TRIPOLI (Reuters) - Ali Zeidan, le chef du gouvernement libyen, a été détenu plusieurs heures jeudi par d'anciens rebelles qui ont dit agir en représailles à la capture d'un responsable d'Al Qaïda par une unité des forces spéciales de l'armée américaine, samedi à Tripoli.

"Le Premier ministre a été libéré", a annoncé en fin de matinée un membre de son équipe.
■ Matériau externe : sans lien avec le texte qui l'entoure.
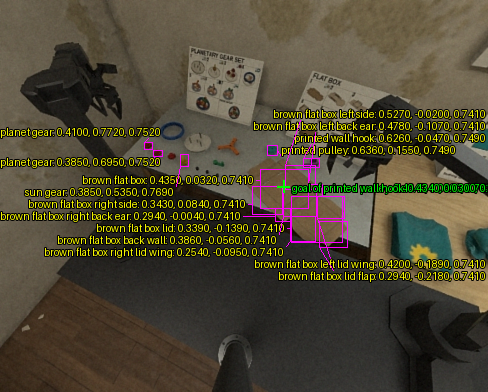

Selon un correspondant de Reuters qui se trouvait devant le ministère de l'Intérieur, où il était retenu, des coups de feu ont été tirés par des gens qui réclamaient sa libération.

Ali Zeidan, qui est âgé d'une soixantaine d'années, avait été enlevé à l'aube à l'hôtel Corinthia, l'un des lieux les mieux protégés de la capitale, où il réside comme de nombreux hauts fonctionnaires et diplomates. Sa détention a duré environ six heures.

Peu avant la libération du Premier ministre, un membre de la brigade anticriminalité du ministère de l'Intérieur, où il était détenu, avait assuré qu'il était bien traité.

Ses ravisseurs disent avoir agi pour dénoncer la participation de Tripoli à l'opération des Navy SEALs américains qui ont appréhendé Abou Anas al Liby, un responsable d'Al Qaïda recherché pour des attentats contre les ambassades américaines au Kenya et en Tanzanie en 1998.

Et quand le secrétaire d'Etat américain John Kerry a confirmé cette participation, l'ancienne milice rebelle connue sous le nom de Chambre des révolutionnaires de Libye, a décidé d'"arrêter" Ali Zeidan

"Son arrestation intervient après que (Kerry) a indiqué que le gouvernement libyen était au courant de l'opération", a dit un porte-parole de l'ex-milice.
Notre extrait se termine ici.